If Terri didn't fully appreciate what a patient hyperventilating felt like before, she did now.
"So you're saying the killer for some sick reason is pretending to be investigating himself?"
"He might just be seeing how much is known about his activities and about him, although I will tell you the forensic psychiatrists and profilers working for the FBI suggest even weirder explanations."
"Such as?"
"Such as a true schizophrenic who kills as one personality and investigates as another."
"This still doesn't make an iota of scientific sense to me," she said. "How do you kill someone this way, and more importantly perhaps, why?"
"Why might follow how or vice versa. I don't know. What I do know," he said slowly, "is that you spent some quality time with this man. You're observant, doctor observant, and as you said, you thought you had seen him at the funeral."
"In other words, you want me to sit down with a police artist?"
"No, not yet. They don't want to spook him if he's still here and send him fleeing. Not just yet."
"I know I can recognize him quickly if I see him again," she said.
"Precisely," Will Dennis said. "The FBI agents working on the case wanted to come see you themselves, but I suggested they let me talk to you first." She stared at him and then looked up when one of the interns said hello in passing. He paused after she responded.
"Are you looking in on Mr. Kaplan tonight? He's raising hell up there."
"Yes, I am," she said smiling.
"Great. See you later," he said and walked on. She saw him join Mark Lester, the nurse who had been with Paige Thorndyke's friend Eileen Okun at the restaurant. They spoke and looked her way.
"Why did they want to talk to me? Were they going to tell me all this, too?"
"Perhaps not as much," Will Dennis said. "But enough, I suppose, before they asked you to do something."
"Something you're now going to ask me to do?"
"Yes," he said. He smiled. "I think we should keep all this close to home. It's our territory to protect, our people," he added.
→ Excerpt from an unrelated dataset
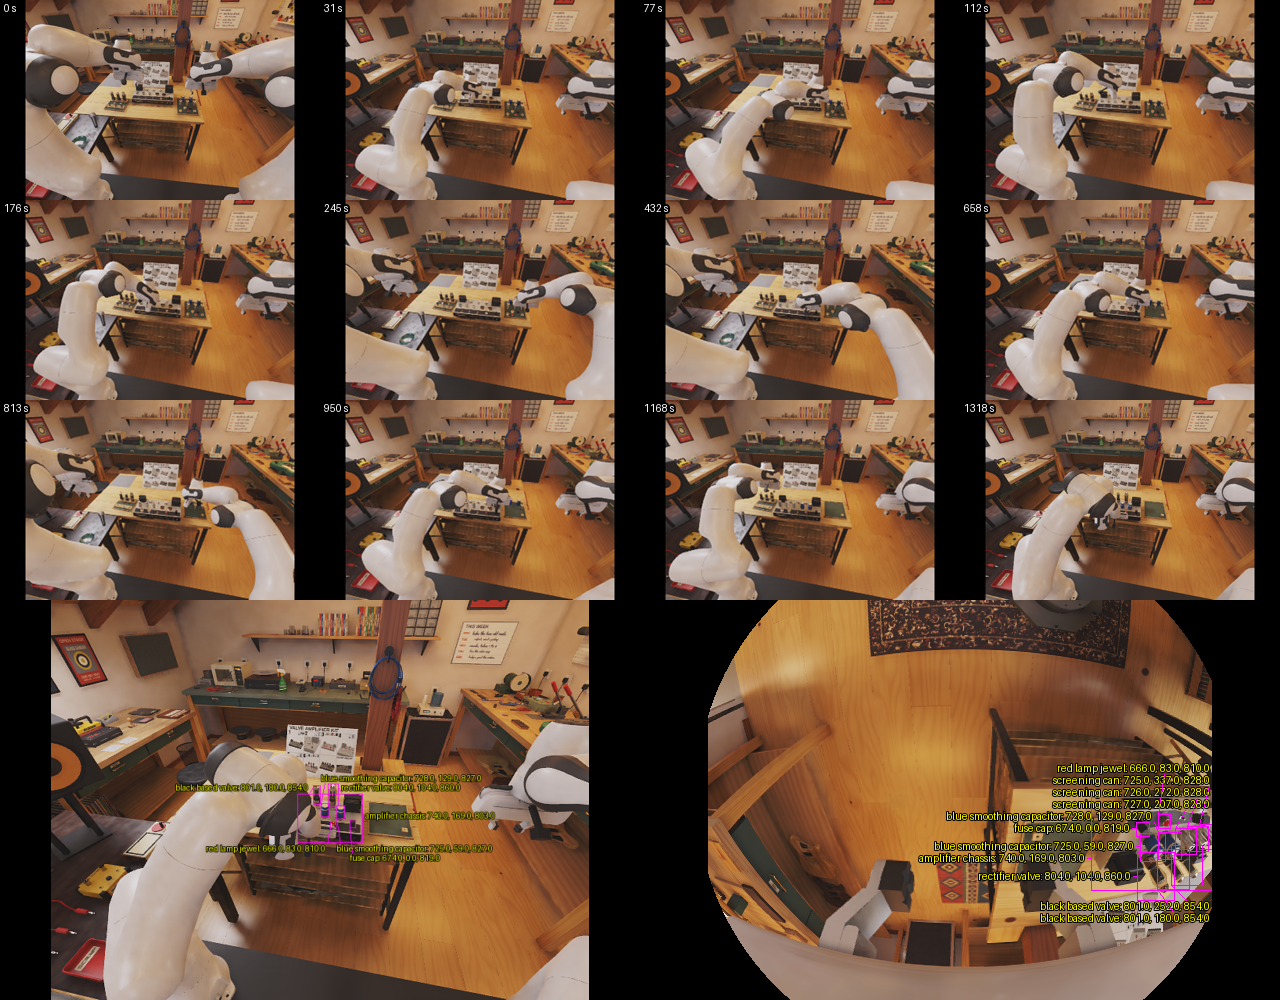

"I thought the FBI works for all of us."
"They do, but it's only natural that the people who will look after you the best are the people who know you the best," he replied.
"Look after me? Why would they have to do that? Does this man come back to the people he questions? Is that the piece of information you're waiting to tell me?"
"Not as fat as I know," Will Dennis said.
She smirked.
"I don't like that sort of answer. It sounds too much like 'To the best of my recollection' or the like."
"I can't tell you any more than they tell me," he said.
"So then, what..."
"What I thought, what they thought once they heard about you and the man who came to see you, was you might go out, on any evening you can, of course, and..."
"Look for him? You mean, in dance clubs and bars?"
"We'll have someone there at all times, of course, but if you spotted this man and pointed him out... well, you might prevent another tragic death here." She shook her head slowly.
"I don't know. My fiance won't be too happy about doing that sort of thing, going to those places. He feels he's outgrown it, calls them meat markets, sex pits..."
"We were thinking of you going more in the guise of a single woman," Will Dennis said.
For a moment all the sounds in the cafeteria, the other conversations, the cling and clatter of dishes and glasses disappeared.